Now we have some questions why only the women who sell sex face legal penalties? Why the law continues to hold prostitutes, not their customers?However, we have failed to identify and meet the distinct needs of a large and particularly at-risk women. Women choose to sell sex because of limited opportunities and it is difficult to get out. Alternative income-generation strategies are needed should include greater training, credit and enterprise opportunities.

According to Asmita women's magazine, the issue of trafficking in women was addressed about a century ago. Although The International Agreement for the Suppression of the White Slave Trade, signed in Paris May 18, 1904, was the foremost international document to deal with the issue of trafficking in women.
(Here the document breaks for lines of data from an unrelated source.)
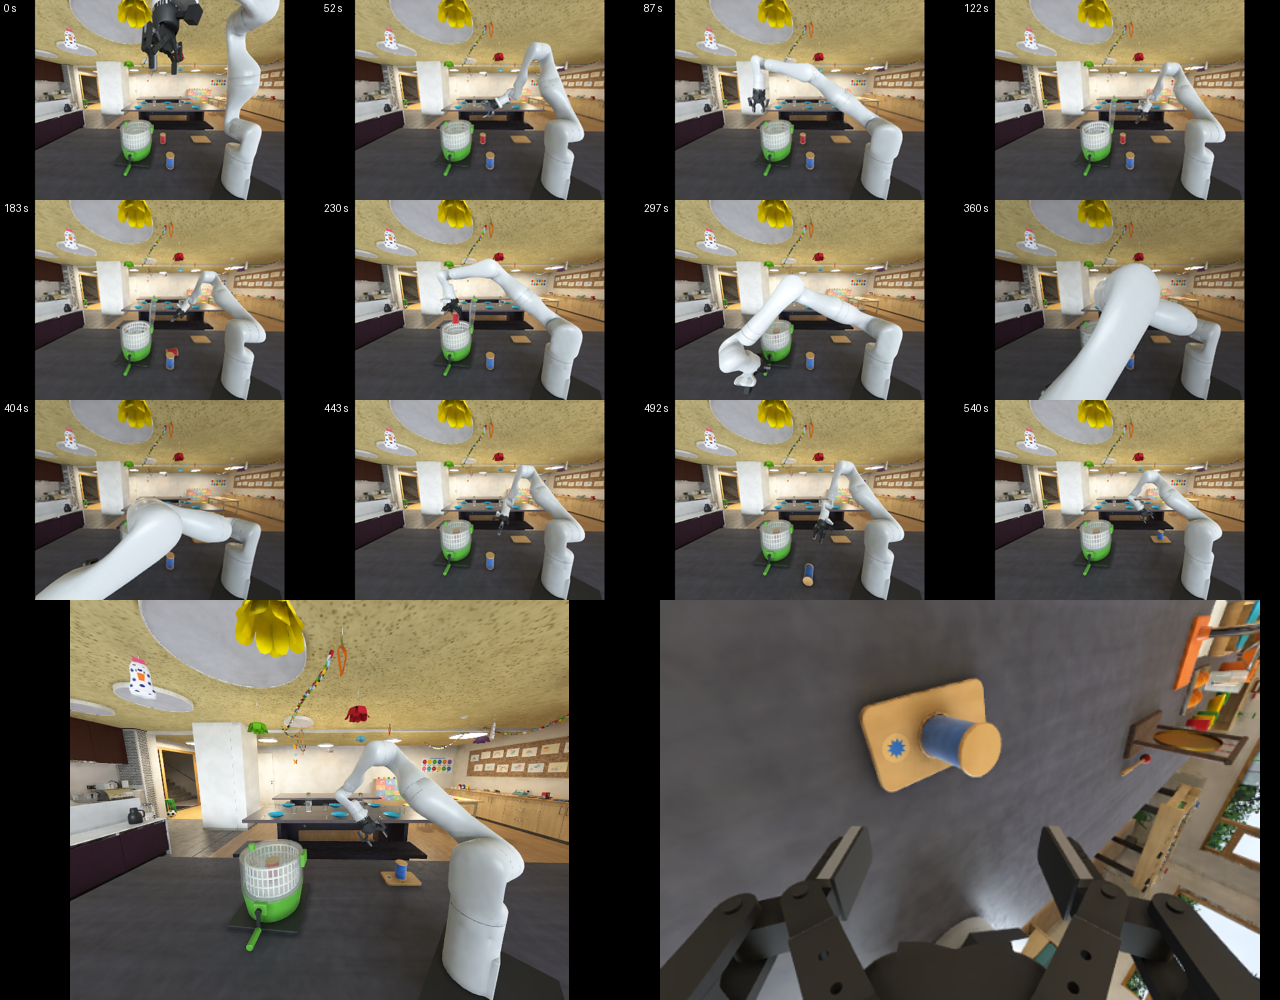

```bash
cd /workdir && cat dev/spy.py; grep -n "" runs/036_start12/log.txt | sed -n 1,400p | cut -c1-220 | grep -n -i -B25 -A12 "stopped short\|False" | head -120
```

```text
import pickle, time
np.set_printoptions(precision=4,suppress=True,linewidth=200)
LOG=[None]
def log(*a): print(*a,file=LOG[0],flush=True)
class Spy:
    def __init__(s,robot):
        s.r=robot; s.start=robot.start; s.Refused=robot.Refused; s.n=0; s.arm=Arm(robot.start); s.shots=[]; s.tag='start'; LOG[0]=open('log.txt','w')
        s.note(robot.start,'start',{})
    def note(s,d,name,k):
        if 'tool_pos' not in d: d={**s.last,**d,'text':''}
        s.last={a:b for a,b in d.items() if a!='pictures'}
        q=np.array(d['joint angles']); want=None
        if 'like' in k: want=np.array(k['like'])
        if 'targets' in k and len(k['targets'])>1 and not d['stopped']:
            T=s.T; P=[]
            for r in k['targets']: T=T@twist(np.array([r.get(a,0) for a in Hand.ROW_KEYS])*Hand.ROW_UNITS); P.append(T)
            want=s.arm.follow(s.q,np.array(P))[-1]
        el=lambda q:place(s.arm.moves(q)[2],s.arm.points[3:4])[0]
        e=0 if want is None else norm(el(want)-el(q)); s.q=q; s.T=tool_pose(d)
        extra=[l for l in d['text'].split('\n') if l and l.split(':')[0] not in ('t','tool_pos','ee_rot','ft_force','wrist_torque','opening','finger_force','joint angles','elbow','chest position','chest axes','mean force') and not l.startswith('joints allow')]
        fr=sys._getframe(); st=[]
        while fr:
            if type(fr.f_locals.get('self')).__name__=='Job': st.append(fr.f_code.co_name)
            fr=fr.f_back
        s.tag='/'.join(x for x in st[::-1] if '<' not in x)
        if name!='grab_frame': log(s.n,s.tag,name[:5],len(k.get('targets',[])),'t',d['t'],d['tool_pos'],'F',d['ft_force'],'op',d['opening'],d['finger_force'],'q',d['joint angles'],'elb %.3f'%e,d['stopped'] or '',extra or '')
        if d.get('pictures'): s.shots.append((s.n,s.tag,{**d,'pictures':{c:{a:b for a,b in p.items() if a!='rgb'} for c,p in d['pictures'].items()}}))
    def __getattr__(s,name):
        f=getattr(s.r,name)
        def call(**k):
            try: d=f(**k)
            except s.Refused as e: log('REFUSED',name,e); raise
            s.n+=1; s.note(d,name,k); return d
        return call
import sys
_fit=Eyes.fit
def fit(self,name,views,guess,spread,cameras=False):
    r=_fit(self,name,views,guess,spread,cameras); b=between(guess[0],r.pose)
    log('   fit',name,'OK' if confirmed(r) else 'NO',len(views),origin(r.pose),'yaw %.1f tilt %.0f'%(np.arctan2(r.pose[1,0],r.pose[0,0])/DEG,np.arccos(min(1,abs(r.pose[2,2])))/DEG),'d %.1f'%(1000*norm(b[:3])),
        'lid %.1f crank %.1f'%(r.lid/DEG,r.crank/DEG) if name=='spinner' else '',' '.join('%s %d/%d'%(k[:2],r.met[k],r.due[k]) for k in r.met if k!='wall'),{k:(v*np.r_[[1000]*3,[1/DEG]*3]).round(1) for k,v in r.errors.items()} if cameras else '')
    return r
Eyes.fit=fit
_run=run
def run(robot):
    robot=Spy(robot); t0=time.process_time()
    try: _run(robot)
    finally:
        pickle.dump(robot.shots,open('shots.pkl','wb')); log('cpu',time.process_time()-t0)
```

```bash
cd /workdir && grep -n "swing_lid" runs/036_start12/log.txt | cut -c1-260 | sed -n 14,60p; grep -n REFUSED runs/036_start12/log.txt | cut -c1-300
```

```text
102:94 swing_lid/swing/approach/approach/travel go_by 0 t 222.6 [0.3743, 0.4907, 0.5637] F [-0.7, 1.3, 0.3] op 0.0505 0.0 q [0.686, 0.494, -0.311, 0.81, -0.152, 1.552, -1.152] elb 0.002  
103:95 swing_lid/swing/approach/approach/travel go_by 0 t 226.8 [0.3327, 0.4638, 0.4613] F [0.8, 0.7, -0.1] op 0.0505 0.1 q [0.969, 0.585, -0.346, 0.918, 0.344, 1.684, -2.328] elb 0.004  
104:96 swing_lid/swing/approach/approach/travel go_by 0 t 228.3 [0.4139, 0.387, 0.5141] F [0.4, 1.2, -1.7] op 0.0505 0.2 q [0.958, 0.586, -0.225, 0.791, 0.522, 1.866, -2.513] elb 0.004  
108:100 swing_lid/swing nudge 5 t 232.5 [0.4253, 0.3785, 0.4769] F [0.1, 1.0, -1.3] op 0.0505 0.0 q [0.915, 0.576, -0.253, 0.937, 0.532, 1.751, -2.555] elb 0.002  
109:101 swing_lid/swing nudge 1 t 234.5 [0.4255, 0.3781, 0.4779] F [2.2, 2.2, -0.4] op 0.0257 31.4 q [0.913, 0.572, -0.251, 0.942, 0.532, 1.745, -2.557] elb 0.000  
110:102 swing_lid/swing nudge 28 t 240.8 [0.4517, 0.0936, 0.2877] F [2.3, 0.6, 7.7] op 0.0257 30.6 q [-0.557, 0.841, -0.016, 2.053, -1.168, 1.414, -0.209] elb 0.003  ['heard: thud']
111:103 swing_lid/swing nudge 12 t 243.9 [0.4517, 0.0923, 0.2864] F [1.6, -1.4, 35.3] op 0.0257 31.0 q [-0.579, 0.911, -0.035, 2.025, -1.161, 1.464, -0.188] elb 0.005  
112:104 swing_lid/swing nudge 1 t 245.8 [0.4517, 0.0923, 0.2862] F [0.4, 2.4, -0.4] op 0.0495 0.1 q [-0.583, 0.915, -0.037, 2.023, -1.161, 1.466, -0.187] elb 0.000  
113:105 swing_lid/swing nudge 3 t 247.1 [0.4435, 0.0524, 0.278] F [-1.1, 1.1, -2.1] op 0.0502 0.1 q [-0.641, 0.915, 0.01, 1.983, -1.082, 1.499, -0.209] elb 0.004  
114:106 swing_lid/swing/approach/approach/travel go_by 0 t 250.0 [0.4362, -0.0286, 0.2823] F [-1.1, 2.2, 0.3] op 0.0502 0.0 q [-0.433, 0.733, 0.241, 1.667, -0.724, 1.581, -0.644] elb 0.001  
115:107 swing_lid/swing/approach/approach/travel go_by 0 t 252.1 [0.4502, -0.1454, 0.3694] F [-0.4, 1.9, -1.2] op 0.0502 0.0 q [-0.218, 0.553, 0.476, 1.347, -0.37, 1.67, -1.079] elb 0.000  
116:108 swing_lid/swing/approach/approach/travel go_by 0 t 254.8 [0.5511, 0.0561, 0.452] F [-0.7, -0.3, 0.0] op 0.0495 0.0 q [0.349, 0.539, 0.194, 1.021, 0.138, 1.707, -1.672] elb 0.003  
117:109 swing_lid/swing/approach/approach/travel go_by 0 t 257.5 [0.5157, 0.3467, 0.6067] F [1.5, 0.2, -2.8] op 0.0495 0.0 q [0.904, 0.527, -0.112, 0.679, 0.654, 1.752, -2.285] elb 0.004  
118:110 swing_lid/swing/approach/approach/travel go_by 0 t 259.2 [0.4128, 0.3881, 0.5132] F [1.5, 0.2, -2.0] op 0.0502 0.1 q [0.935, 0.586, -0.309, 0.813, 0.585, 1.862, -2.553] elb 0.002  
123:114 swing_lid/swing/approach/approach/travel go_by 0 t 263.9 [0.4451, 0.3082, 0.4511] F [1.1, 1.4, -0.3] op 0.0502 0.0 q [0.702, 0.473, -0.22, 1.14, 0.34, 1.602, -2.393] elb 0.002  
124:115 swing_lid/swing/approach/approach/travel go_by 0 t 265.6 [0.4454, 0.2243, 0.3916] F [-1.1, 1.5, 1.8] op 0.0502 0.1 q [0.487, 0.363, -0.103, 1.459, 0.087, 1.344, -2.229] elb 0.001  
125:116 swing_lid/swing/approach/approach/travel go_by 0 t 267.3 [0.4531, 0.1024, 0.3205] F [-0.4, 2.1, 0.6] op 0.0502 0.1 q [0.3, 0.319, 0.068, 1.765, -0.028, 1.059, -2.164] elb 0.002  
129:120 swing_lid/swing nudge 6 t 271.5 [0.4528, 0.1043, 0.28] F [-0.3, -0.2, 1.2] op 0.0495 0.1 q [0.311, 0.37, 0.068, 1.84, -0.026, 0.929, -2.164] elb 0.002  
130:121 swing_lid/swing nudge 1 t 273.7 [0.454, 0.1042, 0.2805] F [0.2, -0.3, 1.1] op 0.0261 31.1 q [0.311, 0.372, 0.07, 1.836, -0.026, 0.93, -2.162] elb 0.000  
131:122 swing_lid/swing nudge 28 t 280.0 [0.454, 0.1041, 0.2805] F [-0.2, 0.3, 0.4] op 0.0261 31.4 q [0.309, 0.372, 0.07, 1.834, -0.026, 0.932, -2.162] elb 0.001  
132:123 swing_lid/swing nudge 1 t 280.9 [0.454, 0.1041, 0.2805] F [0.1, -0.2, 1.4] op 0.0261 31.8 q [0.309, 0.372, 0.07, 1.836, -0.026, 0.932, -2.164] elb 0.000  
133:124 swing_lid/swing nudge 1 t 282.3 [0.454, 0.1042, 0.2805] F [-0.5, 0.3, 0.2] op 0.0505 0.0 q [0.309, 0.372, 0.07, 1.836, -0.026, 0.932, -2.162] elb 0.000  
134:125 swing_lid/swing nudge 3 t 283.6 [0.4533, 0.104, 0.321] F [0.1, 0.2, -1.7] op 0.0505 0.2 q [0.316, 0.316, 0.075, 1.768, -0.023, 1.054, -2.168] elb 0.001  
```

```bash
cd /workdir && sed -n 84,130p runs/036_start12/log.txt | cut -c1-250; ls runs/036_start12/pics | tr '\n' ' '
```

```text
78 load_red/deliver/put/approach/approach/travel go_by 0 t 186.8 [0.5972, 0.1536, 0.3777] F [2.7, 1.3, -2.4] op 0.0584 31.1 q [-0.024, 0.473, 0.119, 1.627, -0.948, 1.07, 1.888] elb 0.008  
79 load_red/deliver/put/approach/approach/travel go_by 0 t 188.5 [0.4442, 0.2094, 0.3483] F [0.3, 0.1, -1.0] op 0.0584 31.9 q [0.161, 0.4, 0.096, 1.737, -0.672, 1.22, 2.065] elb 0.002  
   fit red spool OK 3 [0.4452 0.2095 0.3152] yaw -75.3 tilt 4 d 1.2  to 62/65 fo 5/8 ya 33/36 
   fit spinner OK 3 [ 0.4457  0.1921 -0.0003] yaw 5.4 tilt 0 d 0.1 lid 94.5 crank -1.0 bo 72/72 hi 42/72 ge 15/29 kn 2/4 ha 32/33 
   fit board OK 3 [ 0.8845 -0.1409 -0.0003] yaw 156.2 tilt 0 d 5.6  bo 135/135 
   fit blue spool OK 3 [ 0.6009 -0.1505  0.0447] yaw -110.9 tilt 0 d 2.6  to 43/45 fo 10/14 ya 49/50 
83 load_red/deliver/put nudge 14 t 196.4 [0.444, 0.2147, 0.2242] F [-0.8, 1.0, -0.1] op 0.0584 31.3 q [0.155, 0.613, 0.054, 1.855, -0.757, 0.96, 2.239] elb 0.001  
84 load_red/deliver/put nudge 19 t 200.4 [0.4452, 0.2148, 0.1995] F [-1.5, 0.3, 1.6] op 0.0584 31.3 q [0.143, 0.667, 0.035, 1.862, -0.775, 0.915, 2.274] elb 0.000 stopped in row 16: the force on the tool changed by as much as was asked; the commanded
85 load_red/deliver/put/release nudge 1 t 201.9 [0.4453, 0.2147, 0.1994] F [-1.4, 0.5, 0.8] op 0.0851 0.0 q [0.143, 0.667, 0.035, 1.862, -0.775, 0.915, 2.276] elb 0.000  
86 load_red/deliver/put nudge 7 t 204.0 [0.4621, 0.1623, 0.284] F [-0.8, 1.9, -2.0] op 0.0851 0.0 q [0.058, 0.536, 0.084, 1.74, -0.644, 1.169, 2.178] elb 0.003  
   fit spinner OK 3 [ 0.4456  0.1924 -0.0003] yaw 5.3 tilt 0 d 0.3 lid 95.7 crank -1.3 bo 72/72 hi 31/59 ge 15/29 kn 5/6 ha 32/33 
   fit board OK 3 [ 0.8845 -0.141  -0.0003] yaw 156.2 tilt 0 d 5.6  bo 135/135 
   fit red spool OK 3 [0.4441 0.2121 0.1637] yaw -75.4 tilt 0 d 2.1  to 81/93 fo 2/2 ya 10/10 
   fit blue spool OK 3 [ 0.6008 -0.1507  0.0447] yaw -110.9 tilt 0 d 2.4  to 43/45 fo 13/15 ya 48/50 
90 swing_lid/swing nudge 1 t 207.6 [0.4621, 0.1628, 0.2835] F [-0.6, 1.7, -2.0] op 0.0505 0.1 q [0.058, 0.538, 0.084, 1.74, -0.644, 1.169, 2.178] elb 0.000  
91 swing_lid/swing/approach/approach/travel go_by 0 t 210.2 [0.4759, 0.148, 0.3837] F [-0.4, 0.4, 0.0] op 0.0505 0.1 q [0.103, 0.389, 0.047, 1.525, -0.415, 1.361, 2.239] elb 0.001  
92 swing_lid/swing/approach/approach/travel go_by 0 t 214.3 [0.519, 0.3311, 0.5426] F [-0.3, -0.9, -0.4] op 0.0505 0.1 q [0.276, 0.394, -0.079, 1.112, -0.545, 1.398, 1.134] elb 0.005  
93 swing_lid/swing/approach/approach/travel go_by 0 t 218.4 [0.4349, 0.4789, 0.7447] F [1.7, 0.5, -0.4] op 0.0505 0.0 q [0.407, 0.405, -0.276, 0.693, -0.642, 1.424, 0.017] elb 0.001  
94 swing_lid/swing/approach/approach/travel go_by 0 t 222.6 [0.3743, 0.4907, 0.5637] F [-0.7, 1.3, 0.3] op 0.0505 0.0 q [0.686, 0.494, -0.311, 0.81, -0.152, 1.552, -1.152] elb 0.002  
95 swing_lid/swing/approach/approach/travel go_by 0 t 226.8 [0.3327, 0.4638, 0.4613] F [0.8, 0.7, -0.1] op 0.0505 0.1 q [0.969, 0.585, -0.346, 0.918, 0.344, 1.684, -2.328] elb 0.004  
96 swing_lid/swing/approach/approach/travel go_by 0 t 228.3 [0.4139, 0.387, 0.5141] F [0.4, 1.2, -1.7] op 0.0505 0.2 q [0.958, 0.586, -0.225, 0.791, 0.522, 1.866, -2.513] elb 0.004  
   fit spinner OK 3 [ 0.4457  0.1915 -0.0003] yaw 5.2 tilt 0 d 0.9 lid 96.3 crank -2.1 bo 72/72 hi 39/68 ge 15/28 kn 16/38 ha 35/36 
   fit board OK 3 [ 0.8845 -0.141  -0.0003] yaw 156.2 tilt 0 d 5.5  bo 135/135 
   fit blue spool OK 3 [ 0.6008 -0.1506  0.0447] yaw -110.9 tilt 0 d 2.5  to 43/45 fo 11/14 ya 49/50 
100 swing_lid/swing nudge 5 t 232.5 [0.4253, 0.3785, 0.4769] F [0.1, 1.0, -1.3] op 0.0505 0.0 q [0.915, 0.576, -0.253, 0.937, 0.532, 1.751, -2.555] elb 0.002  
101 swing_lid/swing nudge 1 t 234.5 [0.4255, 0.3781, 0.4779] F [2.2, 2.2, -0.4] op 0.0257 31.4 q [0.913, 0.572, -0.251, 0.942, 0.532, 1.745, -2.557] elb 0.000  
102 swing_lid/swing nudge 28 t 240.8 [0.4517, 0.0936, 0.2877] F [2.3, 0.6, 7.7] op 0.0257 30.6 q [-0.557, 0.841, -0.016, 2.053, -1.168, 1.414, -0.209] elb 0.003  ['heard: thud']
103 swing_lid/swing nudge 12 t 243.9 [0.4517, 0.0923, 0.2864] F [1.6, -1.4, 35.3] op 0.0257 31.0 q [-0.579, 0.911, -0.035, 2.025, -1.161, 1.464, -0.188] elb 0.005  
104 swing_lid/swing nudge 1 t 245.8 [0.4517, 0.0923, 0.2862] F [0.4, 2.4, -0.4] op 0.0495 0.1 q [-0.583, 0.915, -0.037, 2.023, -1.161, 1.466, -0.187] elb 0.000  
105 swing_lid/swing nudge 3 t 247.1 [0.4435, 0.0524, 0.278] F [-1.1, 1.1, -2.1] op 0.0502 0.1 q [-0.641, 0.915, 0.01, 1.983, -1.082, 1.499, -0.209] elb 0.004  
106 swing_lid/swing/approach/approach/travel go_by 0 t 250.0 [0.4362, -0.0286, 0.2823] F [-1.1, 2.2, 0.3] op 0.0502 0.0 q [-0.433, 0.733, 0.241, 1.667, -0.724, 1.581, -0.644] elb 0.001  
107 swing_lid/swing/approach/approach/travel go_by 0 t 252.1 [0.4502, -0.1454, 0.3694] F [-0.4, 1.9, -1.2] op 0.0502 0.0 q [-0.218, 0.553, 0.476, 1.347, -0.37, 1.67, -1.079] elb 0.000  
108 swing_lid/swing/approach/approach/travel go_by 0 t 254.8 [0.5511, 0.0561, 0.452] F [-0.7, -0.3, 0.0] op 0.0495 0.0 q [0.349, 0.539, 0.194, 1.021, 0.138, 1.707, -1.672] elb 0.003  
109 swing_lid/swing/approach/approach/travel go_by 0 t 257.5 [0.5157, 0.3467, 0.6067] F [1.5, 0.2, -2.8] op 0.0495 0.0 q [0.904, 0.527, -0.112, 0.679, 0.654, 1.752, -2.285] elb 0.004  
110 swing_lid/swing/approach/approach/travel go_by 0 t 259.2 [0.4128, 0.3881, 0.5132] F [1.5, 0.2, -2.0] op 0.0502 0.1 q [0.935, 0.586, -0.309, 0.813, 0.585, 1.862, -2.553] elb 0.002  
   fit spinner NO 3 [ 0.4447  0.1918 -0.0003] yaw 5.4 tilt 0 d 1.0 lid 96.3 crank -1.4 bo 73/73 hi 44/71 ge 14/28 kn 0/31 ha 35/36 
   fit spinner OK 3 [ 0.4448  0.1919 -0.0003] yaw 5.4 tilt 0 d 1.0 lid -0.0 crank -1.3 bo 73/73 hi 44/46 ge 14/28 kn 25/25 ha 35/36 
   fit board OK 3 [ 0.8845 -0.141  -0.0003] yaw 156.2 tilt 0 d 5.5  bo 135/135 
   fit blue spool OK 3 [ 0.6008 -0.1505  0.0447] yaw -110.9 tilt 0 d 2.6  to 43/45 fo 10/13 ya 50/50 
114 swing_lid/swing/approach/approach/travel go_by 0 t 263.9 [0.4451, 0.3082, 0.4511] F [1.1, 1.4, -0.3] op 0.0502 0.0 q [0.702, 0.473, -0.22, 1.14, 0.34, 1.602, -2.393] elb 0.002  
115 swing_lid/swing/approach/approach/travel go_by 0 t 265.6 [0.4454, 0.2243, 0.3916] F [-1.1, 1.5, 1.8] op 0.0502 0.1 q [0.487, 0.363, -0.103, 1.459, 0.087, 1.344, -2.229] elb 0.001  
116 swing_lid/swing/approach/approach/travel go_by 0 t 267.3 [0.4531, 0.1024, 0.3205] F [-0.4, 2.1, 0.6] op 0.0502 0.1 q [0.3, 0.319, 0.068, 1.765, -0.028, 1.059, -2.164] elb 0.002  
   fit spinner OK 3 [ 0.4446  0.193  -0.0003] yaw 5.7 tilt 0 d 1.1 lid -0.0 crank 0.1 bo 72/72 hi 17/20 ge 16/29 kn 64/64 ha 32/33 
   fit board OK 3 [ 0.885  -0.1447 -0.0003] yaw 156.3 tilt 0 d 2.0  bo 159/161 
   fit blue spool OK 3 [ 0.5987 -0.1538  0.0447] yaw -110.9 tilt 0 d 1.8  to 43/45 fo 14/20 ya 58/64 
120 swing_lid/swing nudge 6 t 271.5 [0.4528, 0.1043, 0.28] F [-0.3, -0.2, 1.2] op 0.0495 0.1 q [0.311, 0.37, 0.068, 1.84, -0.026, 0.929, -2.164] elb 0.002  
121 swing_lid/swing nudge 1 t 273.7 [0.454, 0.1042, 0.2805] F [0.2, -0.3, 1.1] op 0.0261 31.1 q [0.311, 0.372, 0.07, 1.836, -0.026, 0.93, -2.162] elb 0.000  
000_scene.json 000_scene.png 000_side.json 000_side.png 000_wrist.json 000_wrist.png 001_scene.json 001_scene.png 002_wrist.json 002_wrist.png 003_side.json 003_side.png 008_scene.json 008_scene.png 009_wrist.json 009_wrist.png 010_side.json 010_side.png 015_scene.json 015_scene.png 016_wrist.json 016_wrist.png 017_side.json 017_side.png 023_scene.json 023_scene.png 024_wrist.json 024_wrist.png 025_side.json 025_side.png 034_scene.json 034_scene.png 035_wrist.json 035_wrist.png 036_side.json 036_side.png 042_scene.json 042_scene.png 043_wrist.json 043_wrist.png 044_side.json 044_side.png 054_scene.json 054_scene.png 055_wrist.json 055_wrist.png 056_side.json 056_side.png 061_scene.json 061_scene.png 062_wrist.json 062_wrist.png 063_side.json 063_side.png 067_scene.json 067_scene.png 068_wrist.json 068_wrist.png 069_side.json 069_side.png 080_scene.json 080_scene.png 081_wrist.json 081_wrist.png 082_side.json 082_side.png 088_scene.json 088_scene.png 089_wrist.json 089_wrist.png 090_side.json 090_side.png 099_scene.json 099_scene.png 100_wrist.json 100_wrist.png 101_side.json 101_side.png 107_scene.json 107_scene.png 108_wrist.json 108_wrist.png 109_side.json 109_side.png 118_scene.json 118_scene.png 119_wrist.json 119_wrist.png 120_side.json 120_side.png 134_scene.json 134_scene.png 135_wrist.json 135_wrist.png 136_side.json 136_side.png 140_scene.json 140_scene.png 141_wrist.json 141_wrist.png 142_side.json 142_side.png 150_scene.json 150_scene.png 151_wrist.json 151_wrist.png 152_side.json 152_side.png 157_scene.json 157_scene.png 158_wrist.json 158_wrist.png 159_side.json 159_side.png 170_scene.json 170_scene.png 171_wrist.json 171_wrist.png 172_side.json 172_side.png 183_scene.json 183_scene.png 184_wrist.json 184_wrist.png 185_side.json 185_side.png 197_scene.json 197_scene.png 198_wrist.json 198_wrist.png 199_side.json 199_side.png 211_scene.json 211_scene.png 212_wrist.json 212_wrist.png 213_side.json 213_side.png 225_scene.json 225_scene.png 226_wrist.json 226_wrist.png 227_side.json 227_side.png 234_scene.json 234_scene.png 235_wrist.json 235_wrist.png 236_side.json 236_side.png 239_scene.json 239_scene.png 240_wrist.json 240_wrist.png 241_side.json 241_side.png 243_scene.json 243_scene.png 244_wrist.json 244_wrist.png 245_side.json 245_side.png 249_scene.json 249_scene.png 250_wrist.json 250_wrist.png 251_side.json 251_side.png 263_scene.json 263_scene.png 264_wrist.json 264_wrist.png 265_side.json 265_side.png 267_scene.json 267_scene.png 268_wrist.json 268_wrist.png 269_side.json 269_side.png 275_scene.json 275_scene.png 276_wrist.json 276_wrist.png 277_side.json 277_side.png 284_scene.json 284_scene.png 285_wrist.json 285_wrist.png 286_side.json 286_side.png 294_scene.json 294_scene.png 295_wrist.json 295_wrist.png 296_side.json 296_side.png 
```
After then, one by one, some other remarkable efforts were also adopted in international scenario. Unfortunately, we are unable to deal each and every regional and international initiation because of lack of large space, and time.

Report further said, "For the first time, SAARC addressed the issue of trafficking only in its Ninth Summit held in Maldives, in 12-14 May 1997. The heads of state or government agreed to mention in its declaration, "Expressing grave concern at the trafficking of women and children within and between countries, the Heads of State or Government pledged to coordinate their efforts and take effective measures to address this problem. They decided that existing legislation in Member States should be strengthened and strictly enforced. This should include simplification of repatriation procedures for victims of trafficking."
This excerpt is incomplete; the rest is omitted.